Soudain, ça lui revint. C'était la femme sur la photographie dans la chambre de Graves, elle lui souriait. À cet instant, il se rappela là où il l'avait vu. À Drumstrang, lorsqu'il y étudiait encore (2). Elle était bien plus jeune à cette époque, à peine une adolescente, mais, il reconnaissait cette façon de regarder les gens, sans peur, même quand elle aurait dû. Sans oublier qu'elle avait des cheveux blonds et des yeux bleus caractéristiques. Il y avait aussi une photographie d'elle chez Irgorkorvoff. Il lui sourit et la laissa entrer. L'un de ses problèmes allait de régler tout seul. Quel idiot de ne pas avoir faire le rapprochement entre la Natalia Lejova du MACUSA et celle qui a été l'apprentie de ce cher défunt Ivan. Il était vrai qu'elle avait changé de nom de famille en se mariant, mais, ce n'était qu'un détail. Et puis, avait-il le choix de la laisser rentrer ici ? S'il ne le faisait pas, elle aurait des doutes et il ne pouvait pas se le permettre alors qu'il venait à peine de commencer la mise en place de son prochain projet. Il fallait juste qu'il trouve le moyen de la convaincre d'ouvrir le grimoire qu'il avait dérobé sans qu'elle découvre la vérité. Quoique… Pourquoi se donner la peine de lui cacher qui il était ? Il fallait juste qu'il trouve un moyen pour que l'absence de Lejova ne soit pas remarquée.
(1)Yule est la fête du Solstice d'hiver.
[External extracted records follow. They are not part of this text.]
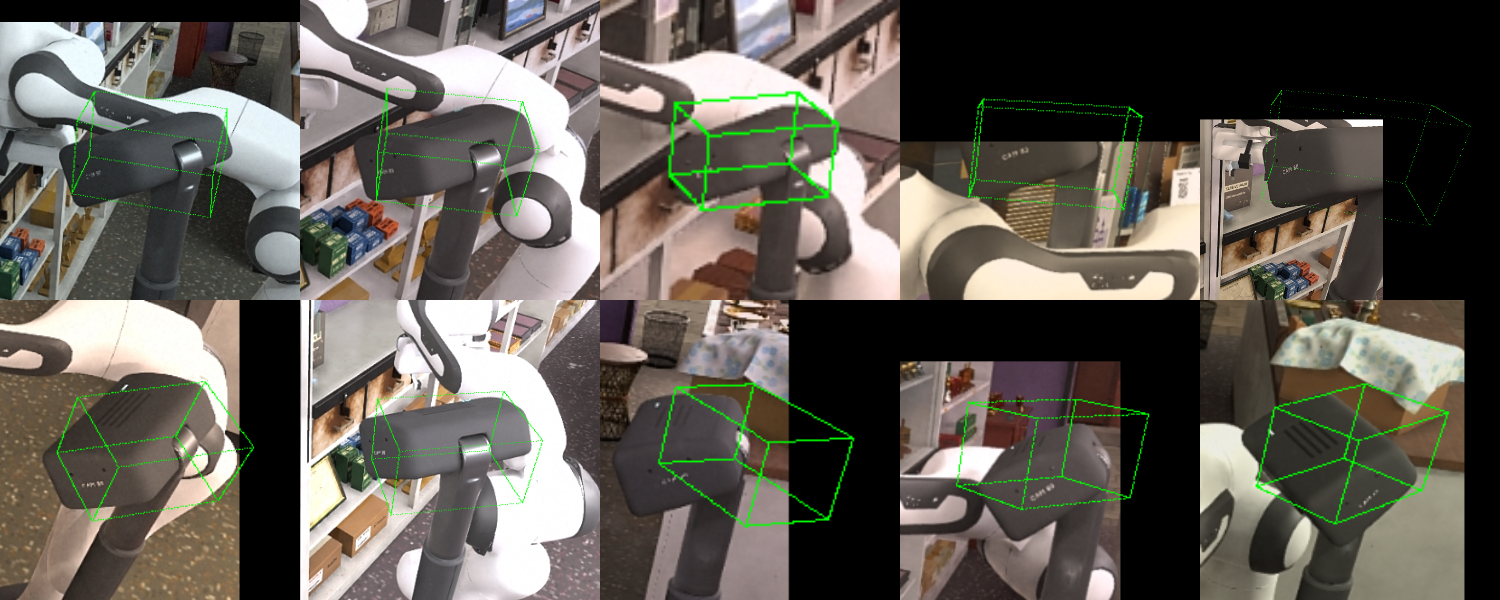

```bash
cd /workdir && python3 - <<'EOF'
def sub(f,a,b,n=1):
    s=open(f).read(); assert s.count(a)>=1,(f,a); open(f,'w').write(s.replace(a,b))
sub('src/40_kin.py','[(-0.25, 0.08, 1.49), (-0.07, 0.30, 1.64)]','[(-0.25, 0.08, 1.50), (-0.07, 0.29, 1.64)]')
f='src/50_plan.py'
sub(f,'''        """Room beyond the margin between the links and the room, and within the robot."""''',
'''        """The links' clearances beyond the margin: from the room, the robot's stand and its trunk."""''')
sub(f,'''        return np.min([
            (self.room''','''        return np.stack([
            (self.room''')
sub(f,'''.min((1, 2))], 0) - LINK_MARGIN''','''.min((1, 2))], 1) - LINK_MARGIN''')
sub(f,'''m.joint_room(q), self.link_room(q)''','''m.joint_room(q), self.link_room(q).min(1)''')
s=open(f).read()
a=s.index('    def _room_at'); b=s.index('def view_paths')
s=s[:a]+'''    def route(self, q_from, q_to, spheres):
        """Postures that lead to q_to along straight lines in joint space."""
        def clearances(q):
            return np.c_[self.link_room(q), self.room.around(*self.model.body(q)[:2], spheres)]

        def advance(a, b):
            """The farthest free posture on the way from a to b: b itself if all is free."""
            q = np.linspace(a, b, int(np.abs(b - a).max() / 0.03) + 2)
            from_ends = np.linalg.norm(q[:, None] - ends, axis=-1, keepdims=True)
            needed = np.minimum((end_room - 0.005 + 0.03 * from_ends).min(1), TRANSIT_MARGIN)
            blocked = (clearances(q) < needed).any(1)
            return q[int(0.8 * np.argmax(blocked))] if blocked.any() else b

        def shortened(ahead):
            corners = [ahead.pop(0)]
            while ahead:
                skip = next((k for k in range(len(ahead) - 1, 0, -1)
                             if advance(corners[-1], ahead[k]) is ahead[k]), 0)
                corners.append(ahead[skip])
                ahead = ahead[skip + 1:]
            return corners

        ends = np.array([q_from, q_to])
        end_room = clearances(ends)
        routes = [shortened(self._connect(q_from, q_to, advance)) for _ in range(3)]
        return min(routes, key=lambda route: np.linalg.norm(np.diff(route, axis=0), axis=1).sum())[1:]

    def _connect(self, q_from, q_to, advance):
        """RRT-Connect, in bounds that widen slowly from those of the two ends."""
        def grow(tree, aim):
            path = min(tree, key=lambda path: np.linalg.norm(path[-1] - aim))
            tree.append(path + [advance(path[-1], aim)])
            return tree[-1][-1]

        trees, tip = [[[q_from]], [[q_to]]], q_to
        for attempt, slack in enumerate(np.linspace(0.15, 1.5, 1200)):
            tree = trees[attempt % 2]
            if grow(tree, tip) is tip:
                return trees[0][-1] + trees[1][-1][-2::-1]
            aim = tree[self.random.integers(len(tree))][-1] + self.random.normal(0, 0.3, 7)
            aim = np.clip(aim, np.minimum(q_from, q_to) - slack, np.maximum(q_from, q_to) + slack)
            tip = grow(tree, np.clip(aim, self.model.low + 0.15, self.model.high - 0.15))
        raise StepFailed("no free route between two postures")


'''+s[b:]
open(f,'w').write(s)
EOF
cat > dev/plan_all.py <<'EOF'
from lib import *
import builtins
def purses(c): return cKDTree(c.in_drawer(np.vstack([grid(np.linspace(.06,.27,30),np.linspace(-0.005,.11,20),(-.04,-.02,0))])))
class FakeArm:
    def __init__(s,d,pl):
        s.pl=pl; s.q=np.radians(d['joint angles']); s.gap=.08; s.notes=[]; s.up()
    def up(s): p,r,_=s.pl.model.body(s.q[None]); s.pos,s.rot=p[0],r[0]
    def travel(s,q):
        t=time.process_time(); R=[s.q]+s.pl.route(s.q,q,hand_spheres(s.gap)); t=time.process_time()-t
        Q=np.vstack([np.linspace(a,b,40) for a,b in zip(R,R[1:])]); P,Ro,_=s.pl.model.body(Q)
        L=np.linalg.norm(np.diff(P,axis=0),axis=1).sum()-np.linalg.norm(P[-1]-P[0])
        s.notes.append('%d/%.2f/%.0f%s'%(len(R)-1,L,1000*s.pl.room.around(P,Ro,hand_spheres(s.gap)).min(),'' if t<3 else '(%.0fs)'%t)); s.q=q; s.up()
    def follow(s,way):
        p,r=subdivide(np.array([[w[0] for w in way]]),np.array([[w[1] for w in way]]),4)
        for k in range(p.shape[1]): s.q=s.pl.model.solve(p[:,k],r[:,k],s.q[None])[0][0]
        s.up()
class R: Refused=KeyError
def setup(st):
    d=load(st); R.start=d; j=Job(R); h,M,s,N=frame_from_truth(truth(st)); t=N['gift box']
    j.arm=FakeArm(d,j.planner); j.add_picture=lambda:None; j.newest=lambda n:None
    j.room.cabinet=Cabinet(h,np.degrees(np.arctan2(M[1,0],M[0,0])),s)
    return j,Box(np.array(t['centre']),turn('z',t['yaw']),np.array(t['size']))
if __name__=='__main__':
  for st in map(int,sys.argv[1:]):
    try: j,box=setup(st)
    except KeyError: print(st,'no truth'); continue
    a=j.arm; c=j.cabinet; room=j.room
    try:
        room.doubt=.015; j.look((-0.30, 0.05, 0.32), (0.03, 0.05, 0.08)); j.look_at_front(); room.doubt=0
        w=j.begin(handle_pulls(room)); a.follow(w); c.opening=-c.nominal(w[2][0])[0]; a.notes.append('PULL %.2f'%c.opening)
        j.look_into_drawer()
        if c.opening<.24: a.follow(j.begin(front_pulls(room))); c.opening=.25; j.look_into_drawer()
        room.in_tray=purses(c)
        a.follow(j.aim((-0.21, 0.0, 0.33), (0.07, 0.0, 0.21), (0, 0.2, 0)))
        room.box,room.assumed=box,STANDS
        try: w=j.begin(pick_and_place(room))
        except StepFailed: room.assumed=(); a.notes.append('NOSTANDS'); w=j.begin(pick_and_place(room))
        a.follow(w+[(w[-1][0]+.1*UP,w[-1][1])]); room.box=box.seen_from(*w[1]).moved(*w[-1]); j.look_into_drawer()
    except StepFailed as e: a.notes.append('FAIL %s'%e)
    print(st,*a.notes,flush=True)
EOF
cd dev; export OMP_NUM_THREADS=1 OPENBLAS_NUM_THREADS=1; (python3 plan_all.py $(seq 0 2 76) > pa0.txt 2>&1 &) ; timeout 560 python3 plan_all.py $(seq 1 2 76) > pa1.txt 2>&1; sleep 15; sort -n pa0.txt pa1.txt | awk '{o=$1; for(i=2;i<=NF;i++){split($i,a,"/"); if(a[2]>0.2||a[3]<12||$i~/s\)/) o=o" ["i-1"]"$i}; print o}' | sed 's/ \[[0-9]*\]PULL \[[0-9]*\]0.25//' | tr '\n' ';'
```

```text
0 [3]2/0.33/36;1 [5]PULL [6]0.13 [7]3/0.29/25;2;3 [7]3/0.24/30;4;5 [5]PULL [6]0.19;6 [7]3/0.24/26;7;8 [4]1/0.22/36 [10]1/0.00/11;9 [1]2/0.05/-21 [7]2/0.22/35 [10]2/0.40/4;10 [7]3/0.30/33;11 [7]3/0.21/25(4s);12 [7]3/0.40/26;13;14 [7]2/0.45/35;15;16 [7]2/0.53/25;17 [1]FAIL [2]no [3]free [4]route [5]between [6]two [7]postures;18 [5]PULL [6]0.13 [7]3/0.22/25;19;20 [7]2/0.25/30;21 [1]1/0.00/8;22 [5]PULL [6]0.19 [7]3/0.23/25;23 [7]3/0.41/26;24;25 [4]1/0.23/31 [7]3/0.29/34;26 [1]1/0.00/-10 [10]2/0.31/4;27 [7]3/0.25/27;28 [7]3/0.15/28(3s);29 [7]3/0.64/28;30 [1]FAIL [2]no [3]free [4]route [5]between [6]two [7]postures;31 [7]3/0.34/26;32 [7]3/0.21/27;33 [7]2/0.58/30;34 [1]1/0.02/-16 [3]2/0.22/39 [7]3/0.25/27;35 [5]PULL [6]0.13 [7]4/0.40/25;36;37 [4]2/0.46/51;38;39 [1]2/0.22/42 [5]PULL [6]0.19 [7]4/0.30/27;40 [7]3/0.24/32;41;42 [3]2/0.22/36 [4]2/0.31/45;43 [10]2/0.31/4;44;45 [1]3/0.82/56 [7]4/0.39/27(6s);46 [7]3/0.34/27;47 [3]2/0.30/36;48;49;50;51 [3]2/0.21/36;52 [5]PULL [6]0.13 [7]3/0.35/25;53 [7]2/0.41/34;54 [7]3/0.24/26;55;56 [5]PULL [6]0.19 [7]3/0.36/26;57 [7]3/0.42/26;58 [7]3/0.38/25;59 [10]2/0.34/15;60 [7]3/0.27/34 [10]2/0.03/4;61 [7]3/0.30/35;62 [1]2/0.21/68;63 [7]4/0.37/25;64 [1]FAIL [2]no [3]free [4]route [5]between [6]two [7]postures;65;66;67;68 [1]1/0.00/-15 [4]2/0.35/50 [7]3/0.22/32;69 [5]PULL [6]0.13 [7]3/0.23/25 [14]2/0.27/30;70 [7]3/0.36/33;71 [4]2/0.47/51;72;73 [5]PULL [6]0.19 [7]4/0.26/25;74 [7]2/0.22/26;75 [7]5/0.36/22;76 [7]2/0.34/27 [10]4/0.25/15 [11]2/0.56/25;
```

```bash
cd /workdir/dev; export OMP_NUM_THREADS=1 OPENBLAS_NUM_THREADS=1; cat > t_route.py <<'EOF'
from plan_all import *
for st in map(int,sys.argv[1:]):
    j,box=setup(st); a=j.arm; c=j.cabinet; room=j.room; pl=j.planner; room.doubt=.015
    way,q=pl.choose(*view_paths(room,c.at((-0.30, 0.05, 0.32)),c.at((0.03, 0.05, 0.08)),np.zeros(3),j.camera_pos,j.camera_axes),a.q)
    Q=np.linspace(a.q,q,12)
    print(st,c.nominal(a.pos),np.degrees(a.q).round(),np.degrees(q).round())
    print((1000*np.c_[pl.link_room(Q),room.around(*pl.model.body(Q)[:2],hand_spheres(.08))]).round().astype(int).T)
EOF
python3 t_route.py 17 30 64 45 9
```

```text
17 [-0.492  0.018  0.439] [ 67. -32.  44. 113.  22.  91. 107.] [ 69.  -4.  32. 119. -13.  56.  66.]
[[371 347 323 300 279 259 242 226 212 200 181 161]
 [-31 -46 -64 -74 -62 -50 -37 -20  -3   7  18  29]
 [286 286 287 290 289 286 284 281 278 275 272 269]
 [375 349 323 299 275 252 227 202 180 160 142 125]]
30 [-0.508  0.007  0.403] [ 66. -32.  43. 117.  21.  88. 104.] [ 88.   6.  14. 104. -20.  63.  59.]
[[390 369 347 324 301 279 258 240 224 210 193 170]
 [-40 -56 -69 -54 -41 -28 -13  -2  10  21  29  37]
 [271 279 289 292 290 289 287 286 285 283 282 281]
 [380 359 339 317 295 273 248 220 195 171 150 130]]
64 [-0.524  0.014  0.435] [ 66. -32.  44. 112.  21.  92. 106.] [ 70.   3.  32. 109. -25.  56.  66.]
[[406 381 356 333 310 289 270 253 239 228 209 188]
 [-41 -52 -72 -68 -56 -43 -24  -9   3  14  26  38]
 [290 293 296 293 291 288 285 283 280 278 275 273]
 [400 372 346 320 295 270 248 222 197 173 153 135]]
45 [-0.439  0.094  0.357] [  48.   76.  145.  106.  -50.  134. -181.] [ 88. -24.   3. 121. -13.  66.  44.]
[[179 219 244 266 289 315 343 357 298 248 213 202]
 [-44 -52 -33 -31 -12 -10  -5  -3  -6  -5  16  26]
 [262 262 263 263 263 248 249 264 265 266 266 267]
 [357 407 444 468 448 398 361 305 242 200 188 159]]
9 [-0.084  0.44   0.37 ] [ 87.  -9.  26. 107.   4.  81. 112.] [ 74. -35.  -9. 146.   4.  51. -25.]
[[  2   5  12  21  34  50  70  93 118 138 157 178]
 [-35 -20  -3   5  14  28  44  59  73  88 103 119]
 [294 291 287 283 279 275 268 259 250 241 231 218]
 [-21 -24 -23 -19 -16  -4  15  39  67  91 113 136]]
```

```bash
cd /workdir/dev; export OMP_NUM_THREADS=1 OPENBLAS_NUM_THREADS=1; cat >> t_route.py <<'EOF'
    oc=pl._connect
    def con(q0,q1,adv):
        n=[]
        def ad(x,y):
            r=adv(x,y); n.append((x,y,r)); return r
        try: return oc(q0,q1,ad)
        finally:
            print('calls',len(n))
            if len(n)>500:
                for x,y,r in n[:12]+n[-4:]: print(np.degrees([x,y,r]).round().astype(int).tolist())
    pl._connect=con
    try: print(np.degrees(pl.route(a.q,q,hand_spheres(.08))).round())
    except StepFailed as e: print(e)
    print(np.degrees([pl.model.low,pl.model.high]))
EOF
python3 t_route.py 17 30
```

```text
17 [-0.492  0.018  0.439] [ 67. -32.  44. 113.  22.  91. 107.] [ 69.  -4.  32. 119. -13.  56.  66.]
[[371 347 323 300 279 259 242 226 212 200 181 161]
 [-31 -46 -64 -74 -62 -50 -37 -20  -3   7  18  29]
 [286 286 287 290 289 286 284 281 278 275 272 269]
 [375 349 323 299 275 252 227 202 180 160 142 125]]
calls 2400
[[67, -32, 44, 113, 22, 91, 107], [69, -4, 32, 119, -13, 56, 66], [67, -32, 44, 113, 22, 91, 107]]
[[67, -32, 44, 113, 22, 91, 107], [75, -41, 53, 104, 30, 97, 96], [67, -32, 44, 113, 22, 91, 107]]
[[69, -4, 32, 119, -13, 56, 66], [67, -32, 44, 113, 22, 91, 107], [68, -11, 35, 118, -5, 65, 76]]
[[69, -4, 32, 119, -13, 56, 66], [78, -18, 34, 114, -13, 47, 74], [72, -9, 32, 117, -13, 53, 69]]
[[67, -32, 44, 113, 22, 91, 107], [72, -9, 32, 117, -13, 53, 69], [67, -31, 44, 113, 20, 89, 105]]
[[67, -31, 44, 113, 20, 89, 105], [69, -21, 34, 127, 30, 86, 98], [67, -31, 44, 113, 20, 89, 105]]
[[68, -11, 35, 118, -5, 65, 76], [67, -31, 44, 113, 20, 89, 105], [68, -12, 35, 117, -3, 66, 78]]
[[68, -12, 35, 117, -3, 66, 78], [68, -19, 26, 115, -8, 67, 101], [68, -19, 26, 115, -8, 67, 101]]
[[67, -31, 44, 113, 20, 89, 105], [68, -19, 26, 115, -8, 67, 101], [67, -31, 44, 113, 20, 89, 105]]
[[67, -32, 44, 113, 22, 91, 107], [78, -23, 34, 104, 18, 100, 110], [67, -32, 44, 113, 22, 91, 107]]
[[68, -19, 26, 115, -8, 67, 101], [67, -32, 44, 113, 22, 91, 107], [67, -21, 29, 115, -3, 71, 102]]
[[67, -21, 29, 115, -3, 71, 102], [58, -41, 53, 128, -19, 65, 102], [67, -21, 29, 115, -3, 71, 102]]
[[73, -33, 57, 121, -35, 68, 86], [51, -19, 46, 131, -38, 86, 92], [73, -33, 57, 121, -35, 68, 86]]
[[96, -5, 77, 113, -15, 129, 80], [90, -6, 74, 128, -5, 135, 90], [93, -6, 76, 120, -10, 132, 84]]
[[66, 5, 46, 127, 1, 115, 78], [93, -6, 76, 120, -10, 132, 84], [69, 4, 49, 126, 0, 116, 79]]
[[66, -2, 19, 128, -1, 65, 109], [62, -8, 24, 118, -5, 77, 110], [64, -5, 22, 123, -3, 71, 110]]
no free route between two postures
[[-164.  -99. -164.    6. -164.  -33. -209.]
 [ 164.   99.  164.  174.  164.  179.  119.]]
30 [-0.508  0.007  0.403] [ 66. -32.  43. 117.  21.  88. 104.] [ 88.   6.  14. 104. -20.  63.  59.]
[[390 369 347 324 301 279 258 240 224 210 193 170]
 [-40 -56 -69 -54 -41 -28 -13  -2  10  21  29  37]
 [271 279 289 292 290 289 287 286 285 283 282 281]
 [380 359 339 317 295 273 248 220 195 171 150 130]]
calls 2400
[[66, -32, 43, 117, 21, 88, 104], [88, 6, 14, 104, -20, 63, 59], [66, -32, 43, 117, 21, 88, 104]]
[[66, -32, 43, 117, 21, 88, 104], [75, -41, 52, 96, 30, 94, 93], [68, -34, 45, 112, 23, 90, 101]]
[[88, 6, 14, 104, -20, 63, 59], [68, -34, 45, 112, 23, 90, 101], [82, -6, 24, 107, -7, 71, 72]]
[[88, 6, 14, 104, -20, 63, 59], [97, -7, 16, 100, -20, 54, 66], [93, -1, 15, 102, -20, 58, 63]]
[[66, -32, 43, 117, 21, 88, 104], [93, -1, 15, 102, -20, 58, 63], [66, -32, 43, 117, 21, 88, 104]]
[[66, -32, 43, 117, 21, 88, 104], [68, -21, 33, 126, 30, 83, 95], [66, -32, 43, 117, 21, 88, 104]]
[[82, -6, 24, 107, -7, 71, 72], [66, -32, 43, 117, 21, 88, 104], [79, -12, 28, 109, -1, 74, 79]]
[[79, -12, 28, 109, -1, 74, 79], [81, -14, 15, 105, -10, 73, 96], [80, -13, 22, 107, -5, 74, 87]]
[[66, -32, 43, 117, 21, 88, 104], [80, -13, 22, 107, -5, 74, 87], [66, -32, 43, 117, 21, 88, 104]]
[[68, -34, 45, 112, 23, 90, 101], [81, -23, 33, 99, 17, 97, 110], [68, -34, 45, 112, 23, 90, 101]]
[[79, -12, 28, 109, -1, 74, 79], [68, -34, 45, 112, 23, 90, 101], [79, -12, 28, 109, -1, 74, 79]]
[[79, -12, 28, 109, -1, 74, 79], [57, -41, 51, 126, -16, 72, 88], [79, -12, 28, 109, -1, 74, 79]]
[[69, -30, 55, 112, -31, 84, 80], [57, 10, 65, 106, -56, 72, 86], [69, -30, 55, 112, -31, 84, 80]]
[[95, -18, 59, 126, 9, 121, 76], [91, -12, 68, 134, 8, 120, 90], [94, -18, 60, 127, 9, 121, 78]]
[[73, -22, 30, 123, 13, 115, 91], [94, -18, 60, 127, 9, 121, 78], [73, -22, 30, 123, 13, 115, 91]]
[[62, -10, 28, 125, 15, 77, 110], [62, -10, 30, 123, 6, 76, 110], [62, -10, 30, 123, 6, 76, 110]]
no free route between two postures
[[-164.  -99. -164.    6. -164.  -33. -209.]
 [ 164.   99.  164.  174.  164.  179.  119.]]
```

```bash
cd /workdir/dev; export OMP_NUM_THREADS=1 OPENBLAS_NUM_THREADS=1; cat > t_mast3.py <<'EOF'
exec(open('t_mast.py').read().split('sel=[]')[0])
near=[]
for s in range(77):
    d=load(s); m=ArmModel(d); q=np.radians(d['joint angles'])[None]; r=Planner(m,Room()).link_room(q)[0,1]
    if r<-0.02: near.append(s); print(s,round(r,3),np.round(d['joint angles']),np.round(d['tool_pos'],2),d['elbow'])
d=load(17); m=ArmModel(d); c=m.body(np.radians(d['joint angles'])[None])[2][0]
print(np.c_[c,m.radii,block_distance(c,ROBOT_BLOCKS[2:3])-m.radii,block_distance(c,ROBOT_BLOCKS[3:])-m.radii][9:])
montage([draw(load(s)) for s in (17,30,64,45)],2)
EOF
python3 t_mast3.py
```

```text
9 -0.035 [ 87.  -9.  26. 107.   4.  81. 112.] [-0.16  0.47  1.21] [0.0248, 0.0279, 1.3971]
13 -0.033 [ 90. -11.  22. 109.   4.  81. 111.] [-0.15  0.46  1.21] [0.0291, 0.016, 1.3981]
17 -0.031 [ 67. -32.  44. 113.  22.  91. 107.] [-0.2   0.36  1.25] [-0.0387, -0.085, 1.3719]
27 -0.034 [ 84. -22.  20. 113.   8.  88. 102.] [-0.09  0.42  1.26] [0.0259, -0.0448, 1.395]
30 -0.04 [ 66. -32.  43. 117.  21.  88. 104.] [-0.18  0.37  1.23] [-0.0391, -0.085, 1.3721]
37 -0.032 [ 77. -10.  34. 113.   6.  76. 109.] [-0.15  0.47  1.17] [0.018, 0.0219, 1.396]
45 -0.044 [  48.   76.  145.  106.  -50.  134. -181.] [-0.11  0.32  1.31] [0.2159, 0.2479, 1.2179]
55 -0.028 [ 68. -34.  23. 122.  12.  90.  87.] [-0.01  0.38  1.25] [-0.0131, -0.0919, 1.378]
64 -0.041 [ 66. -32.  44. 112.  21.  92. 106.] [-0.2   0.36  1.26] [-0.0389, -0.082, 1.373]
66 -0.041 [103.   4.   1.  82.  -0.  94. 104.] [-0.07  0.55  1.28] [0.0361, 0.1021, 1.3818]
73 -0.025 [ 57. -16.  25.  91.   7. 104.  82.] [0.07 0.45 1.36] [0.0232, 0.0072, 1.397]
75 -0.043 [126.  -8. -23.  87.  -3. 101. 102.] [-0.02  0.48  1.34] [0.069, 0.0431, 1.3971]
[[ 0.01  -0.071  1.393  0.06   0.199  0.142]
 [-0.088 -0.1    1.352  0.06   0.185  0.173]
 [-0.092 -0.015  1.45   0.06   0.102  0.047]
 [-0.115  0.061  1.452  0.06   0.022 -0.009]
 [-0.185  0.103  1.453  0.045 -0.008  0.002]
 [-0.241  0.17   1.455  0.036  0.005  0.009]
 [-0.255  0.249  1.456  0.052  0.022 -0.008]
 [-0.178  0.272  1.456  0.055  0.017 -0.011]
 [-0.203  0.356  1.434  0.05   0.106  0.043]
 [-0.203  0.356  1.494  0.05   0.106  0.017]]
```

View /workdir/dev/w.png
Pour les sorciers, il représenté la Renaissance du Soleil et le début d'une nouvelle vie.
(2) Gellert Grindelwald est né en 1883. Il avait donc environ 43 ans au moment du film (début décembre 1926). Oui, je sais, dans le film il fait plus vieux. Comme quoi, il ne faut pas utiliser la magie noire, ça donne l'air soit d'un serpent, soit d'un vieillard. En tout cas, c'est mauvais pour la peau. Natalia est née en 25 décembre 1886, elle a la quarantaine également. Grindelwald a été renvoyé de Durmstrang lorsqu'il avait seize ans, il y a donc croisé Natalia.
(3) Un magicomage légiste est l'équivalent d'un médecin légiste.
Et voilà. On parle de moi, donc oui, j'allais finir par vous faire un coup comme cela. Oui, la suite est écrite. Non, je n'ai pas encore envie de la poster. Oui, je sais que je suis chiante.